You are probably referring to NXP (formerly Philips) and Infineon (formerly Siemens), both of which have produced crypto processors, smartcards (including SIMs) and other secure elements for a really long time. Infineon is/was actually a really common supplier for the little 20-pin TPM/LPC modules.


Yes i think you're right. The nexus of sim, smart card and tpm seems strong. I e used thales and Luna (now also thales) HSM which are in hypothesis glamorous, but ultimately remarkably pedestrian secure devices. I wonder if they include logic from these companies. Supply chain behind FIPS120 class stuff would be an interesting story.


What, in your mind, is a "security processor module"? As far as I'm aware, there is no such entity in Apple systems; security functionality is on the same die as the CPU/GPU. (Which is a good thing; it means that communications between the CPU and that security processor cannot easily be intercepted or interfered with.)


There is a "secure element" which contains eSIM and NFC and is a separate chip. I believe NXP makes them but don't know. But there's plenty of other chips like power management.


I always heard of the T2 chip.


T2 is no longer a thing since the Apple Silicon chips. Apple moved their support chips into the main SoC.


Those were binned Apple A series chips.

They used some of parts of it like the secure enclave, SSD controller, biometrics and hardware disk encryption.

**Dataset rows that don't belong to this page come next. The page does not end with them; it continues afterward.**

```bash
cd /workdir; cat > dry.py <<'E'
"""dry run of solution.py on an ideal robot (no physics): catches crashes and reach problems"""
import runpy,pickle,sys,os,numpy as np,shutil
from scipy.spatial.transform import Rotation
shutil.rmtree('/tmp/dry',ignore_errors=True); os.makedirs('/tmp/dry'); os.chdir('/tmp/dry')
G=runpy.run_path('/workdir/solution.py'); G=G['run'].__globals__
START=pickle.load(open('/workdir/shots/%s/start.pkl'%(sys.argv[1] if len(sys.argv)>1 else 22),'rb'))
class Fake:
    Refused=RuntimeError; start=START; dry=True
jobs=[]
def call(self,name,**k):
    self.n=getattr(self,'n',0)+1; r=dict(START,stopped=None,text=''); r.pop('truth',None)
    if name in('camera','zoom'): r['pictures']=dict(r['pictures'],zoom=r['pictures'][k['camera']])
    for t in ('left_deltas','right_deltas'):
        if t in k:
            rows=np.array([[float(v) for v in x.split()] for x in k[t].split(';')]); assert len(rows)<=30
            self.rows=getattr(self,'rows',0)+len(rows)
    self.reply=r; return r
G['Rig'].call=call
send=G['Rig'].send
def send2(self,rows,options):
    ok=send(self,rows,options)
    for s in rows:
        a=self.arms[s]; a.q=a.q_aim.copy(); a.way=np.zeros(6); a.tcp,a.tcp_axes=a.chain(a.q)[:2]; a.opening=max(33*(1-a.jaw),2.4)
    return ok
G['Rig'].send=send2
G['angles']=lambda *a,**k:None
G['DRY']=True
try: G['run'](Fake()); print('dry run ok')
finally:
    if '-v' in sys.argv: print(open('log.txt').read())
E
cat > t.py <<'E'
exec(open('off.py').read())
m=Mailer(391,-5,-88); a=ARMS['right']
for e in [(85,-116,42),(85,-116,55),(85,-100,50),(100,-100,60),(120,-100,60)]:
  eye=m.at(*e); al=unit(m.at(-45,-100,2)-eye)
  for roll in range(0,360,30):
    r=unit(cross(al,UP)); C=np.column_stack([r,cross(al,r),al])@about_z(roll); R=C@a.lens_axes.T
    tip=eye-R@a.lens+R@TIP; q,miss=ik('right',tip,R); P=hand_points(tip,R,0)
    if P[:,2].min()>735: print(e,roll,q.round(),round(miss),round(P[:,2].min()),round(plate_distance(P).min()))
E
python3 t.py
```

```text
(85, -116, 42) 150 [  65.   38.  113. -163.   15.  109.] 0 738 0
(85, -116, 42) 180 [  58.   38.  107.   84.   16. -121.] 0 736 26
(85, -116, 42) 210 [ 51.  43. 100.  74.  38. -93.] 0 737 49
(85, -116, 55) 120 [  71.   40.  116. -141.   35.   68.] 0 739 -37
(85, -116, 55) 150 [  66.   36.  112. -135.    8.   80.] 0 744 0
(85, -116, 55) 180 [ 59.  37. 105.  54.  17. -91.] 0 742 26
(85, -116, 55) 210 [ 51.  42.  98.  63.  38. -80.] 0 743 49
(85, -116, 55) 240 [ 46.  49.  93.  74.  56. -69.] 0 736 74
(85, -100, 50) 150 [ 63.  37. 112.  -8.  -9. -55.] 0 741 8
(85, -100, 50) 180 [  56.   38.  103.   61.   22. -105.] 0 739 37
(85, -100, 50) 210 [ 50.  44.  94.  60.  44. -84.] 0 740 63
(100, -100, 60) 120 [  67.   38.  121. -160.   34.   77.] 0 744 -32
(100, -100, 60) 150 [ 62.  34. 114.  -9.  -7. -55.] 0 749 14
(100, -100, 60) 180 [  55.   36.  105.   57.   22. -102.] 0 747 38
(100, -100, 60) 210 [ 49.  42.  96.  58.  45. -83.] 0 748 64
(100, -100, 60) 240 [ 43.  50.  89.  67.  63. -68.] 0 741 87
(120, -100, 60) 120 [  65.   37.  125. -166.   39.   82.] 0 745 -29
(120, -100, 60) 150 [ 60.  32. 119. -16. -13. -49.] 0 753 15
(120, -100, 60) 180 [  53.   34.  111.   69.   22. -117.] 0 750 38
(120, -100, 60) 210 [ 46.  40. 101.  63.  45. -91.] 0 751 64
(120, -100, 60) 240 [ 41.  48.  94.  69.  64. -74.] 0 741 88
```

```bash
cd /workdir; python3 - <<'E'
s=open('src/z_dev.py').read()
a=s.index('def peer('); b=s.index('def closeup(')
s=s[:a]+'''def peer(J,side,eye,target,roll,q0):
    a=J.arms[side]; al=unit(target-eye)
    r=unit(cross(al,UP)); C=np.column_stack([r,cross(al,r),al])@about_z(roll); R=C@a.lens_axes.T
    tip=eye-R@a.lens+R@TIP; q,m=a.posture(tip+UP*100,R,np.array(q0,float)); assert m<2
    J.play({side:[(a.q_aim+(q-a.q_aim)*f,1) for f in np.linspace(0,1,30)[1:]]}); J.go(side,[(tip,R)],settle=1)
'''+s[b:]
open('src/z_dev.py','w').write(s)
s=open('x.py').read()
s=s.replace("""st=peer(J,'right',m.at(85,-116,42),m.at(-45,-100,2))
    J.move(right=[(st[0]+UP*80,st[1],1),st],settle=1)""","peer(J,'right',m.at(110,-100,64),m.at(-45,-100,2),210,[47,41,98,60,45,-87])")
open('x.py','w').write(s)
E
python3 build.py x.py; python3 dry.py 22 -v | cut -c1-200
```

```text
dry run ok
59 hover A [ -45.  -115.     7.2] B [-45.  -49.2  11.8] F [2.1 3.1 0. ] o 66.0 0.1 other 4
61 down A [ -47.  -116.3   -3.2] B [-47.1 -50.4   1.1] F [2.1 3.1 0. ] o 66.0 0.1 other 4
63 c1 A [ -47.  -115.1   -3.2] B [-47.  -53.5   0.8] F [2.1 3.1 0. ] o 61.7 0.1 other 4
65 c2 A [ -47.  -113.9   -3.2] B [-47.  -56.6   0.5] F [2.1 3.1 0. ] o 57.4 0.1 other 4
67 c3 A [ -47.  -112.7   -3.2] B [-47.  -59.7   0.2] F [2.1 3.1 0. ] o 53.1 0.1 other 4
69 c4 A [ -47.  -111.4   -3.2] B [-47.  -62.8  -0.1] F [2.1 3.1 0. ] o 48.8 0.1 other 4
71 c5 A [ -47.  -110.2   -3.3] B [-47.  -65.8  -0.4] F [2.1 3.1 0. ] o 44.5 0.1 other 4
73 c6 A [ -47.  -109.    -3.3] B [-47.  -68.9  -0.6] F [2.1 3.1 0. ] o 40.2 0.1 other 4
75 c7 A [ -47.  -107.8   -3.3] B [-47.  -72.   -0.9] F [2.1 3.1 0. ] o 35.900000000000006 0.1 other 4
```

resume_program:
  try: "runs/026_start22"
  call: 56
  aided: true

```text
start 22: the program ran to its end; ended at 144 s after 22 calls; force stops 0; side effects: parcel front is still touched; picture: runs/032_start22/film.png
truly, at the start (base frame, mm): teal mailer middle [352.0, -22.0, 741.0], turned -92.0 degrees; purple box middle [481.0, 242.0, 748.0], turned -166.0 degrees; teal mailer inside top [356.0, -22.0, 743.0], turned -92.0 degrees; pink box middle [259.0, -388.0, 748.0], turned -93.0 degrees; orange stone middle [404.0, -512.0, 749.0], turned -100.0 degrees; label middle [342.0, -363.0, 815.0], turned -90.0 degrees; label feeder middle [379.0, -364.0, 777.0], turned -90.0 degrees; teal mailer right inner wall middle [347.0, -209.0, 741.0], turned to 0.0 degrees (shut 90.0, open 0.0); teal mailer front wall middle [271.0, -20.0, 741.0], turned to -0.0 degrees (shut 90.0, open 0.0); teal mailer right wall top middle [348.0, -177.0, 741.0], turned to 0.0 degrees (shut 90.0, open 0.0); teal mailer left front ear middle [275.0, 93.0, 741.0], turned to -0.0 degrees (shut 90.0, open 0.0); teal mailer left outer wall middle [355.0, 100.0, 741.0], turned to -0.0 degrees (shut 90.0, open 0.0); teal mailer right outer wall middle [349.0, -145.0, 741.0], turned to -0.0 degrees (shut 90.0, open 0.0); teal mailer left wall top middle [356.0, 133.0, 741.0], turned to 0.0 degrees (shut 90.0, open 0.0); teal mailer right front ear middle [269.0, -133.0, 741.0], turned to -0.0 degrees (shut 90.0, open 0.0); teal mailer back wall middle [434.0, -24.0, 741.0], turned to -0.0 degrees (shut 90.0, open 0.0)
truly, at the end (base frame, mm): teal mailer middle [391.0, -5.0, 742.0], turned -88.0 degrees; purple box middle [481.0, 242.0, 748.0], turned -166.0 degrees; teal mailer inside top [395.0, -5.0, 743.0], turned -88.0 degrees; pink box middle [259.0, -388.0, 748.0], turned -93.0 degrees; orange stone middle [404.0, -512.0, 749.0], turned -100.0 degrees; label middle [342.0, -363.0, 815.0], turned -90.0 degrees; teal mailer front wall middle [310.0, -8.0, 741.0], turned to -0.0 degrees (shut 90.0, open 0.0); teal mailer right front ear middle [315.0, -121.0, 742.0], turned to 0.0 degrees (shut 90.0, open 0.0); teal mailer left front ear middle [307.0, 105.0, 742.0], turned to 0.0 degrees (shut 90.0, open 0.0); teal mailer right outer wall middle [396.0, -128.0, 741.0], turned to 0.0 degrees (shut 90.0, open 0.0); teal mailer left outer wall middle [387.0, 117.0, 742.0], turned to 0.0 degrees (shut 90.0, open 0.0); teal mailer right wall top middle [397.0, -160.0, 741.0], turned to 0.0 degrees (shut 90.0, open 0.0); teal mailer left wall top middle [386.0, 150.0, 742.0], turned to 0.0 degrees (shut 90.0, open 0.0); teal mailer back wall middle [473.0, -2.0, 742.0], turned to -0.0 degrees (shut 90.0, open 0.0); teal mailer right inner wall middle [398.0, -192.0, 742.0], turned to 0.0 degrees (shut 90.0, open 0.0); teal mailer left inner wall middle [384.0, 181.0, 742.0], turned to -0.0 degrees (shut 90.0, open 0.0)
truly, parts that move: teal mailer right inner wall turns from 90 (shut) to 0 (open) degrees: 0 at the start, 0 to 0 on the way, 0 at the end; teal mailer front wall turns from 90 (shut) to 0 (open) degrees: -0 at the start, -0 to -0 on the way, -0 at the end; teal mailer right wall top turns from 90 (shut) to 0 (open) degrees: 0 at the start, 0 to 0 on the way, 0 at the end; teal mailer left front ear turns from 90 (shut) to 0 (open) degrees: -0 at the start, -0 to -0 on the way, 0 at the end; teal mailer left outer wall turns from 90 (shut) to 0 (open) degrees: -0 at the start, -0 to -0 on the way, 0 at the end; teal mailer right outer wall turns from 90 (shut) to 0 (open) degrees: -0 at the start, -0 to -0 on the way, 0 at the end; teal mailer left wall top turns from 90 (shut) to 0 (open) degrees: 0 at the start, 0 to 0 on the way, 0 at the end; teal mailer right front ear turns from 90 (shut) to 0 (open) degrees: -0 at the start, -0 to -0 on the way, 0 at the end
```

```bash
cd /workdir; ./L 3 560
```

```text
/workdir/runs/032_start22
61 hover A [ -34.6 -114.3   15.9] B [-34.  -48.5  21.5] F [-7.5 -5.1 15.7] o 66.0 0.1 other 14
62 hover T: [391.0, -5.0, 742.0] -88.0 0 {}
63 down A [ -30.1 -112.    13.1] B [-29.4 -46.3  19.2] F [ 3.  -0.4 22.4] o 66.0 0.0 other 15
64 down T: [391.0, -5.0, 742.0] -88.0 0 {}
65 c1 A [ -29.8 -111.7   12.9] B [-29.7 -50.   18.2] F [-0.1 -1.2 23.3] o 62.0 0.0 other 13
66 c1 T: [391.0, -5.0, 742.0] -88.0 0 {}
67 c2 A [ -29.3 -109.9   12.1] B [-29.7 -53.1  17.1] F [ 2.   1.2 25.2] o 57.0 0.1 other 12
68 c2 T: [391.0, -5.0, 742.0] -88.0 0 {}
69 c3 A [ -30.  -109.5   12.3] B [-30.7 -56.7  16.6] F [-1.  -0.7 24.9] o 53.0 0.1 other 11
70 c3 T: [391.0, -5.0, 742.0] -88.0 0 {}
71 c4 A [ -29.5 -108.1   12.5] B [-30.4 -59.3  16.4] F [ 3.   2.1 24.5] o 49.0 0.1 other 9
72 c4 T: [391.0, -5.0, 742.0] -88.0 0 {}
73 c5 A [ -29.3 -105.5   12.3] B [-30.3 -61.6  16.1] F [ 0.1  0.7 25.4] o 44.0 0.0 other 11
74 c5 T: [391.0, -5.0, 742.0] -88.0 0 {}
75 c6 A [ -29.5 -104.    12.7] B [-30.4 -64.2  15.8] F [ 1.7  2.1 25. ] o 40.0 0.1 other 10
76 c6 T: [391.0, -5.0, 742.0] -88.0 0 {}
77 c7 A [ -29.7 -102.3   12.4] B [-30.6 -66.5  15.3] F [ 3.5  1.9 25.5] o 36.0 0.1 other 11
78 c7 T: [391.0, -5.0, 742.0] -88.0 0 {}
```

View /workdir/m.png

Now days, those components are all already built into the M series chips.


Those don't exist in ARM Macs.


If TSMC is compromised, getting the security processor made in the US won't help.

The CPU enforces the security boundary between web pages, apps, the OS, the hypervisor and so on. If you control that, you control everything.


Apple has more than enough resources to sample check chip deliveries for being manipulated.